Fat Free Software Development Team

September 20th, 2007 by kevin

Scenario:

Project manager Timmy receives another email from his boss. “We’ve got the go-ahead for software project ‘apples.’ It’s a big project that will take months to complete with a handful of developers. We need to fatten up the programming staff or we’ll never finish in time and we’ll get fired! omg!”

Timmy, having worked on numerous software projects, knows that getting more bodies probably won’t help the project get completed faster. In fact, it will probably make things happen far, far slower.

Aye, but where’s the rub?

The more people involved in a project, the more communication is required to keep everyone up to snuff on things. Communication has to happen between more programmers, project managers, designers, etc. In the end, more time is spent on talking and going to meetings than coding and getting things done… productivity drag, anyone? As Steve McConnell, the author of Code Complete, points out:

Communication flows more easily on small teams than large teams. If you’re the only person on a project, communication is simple. The only communication path is between you and the customer. As the number of people on a project increases, however, so does the number of communication paths. It doesn’t increase additively, as the number of people increases, it increases multiplicatively, proportional to the square of the number of people.

What’s the solution for our friend, Timmy?

We suggest keeping the team for project ‘apples’ lean and focused. Cut out as much fat as possible. Protect the team from looming productivity killers like staff meetings, status report filings, and support tickets. Oh, and load up the team with a free supply of Mountain Dew! A small team of developers, run correctly, will out-perform a large, cumbersome team… hands down.
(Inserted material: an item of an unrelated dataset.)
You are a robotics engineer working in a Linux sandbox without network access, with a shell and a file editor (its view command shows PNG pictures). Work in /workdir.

What if his higher-ups aren’t down with the small team philosophy? That’s rough! Timmy could try pointing them at the plethora of prosmallteam evidence already out there.

BrightMix = Lean!

Dusty and myself have both worked in large development teams and… well, we don’t like it. We like the flexibility and low overhead that our lean-ness gives us in the software development process. Honestly, though, this is the subject for another whole blog post!